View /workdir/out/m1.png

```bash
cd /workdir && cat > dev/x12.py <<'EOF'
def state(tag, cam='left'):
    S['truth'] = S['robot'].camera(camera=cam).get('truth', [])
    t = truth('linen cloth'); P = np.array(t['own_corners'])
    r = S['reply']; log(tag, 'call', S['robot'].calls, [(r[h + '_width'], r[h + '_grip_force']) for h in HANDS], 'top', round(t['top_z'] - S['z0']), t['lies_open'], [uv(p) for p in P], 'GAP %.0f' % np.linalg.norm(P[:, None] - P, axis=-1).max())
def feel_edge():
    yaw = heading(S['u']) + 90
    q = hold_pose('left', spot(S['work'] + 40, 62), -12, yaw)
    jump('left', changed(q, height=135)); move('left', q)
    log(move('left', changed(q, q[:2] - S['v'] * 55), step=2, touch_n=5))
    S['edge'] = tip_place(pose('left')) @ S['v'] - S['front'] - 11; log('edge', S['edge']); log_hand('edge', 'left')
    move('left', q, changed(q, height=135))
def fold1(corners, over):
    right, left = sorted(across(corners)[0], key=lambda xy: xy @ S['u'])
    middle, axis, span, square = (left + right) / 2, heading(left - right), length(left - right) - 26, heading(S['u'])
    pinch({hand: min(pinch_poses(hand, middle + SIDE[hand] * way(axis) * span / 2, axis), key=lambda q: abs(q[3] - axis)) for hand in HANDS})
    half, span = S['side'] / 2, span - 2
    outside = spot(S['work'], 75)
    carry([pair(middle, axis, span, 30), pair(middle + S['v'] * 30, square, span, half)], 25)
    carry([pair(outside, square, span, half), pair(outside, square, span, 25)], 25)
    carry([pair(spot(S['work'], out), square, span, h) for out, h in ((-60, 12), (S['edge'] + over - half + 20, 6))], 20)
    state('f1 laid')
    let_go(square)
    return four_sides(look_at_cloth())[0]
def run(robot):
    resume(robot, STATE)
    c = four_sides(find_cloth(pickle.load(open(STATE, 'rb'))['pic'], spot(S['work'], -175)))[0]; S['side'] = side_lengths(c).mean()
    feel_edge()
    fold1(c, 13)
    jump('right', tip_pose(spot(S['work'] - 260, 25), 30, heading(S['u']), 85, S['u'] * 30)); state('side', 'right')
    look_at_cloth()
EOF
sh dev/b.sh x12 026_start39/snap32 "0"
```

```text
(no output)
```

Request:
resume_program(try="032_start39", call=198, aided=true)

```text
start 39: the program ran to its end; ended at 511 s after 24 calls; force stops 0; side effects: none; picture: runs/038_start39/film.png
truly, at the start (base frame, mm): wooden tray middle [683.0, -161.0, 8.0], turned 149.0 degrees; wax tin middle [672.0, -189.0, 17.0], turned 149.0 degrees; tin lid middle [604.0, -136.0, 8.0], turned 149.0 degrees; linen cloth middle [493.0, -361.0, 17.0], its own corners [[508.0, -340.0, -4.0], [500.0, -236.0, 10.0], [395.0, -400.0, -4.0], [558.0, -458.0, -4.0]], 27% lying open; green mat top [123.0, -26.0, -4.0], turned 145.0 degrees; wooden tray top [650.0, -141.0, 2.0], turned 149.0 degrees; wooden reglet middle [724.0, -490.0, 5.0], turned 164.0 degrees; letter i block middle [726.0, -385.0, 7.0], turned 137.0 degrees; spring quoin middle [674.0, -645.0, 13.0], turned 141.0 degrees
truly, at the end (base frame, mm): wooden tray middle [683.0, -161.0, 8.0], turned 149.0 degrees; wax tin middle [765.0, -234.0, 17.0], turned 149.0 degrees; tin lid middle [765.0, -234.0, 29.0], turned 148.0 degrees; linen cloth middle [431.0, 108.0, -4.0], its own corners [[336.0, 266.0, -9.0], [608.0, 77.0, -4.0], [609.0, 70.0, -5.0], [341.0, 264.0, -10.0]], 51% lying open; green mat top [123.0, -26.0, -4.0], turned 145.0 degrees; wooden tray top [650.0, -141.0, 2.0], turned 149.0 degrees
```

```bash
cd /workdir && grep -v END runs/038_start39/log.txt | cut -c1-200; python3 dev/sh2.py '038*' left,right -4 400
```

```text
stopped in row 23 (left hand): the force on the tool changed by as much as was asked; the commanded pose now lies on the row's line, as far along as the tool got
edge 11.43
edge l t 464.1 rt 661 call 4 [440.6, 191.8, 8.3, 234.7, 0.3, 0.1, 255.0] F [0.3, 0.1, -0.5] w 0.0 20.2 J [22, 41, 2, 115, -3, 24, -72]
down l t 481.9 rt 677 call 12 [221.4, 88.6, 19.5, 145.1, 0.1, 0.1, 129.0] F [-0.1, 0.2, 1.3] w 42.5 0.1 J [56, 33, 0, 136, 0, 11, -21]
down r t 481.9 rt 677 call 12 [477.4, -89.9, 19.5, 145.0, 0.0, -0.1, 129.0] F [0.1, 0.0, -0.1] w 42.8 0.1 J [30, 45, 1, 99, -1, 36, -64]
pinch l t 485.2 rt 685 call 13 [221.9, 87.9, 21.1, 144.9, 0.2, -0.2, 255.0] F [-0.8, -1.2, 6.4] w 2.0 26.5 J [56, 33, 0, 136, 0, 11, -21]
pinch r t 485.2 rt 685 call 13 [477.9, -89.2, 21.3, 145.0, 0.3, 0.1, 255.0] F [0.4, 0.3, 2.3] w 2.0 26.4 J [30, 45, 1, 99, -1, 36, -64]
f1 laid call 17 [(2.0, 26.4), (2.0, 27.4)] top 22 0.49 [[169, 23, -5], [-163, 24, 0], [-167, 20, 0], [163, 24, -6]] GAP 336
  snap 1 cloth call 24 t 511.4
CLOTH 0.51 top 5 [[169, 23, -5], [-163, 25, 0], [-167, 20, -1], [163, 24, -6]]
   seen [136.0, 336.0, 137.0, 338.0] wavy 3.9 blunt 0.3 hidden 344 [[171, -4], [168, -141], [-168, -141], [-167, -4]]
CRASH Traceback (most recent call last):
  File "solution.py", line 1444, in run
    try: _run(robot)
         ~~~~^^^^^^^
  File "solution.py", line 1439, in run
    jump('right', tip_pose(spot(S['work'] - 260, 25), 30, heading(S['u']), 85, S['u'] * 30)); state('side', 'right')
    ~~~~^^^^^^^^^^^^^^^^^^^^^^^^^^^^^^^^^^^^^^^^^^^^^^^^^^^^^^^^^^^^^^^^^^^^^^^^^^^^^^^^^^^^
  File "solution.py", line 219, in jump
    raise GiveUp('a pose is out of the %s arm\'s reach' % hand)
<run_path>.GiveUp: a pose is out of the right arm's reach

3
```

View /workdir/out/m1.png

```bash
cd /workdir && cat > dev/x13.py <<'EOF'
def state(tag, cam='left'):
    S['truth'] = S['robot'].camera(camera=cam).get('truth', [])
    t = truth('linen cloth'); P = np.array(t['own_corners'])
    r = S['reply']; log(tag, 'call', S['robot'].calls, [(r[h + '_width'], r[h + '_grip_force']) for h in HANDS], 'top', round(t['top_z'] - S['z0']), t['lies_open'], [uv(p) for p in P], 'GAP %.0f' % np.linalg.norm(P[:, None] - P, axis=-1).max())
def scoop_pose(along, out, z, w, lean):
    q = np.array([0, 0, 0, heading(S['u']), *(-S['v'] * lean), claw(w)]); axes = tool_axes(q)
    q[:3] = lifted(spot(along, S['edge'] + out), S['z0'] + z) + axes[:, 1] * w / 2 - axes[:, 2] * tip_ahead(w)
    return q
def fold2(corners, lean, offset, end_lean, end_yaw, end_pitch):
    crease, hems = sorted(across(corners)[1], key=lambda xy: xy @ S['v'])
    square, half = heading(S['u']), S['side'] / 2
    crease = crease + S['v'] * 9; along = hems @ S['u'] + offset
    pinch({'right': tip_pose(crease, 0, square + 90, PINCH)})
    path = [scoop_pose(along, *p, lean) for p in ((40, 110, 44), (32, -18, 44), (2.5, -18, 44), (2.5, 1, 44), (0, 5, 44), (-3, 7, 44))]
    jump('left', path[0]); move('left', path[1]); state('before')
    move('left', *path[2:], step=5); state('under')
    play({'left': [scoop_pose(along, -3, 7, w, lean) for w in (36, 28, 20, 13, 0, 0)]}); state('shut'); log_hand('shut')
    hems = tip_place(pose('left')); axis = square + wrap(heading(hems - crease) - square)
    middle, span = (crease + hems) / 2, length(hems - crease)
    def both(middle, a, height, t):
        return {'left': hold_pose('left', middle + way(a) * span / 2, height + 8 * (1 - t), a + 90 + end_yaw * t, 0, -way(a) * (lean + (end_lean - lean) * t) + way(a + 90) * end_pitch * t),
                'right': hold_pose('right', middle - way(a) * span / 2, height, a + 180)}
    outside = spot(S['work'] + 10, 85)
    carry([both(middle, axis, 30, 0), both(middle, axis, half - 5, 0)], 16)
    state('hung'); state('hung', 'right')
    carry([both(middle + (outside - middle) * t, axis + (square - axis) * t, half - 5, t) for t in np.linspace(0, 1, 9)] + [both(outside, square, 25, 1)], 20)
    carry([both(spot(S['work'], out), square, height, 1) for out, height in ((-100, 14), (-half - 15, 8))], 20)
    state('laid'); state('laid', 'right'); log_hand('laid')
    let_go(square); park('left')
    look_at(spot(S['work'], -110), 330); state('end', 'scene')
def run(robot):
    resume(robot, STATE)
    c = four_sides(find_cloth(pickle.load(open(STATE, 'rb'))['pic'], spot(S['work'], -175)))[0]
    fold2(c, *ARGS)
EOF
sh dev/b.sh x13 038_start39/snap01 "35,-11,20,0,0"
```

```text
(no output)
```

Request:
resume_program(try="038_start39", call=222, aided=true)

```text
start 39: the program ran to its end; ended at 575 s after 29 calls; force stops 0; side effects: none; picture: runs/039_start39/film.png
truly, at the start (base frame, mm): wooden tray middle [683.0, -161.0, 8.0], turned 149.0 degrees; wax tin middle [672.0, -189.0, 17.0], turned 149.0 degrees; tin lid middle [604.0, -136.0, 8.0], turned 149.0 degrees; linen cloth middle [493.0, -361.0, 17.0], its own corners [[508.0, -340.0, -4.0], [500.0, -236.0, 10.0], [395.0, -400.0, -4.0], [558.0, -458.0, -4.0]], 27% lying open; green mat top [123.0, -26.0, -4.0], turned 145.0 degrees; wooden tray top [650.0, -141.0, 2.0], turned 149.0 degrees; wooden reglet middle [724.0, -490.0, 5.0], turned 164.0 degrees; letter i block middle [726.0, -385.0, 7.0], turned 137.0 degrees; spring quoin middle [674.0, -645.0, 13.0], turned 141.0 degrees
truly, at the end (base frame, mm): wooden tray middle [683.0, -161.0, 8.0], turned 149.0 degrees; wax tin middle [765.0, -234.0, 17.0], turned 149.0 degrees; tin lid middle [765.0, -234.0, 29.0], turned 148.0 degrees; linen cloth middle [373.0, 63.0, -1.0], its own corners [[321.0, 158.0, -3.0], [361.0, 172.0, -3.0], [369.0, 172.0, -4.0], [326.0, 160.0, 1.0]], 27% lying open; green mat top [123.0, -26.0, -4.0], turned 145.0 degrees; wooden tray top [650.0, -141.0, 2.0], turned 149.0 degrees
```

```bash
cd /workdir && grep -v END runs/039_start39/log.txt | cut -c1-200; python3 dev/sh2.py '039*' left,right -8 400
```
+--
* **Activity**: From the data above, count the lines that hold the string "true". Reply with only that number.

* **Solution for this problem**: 2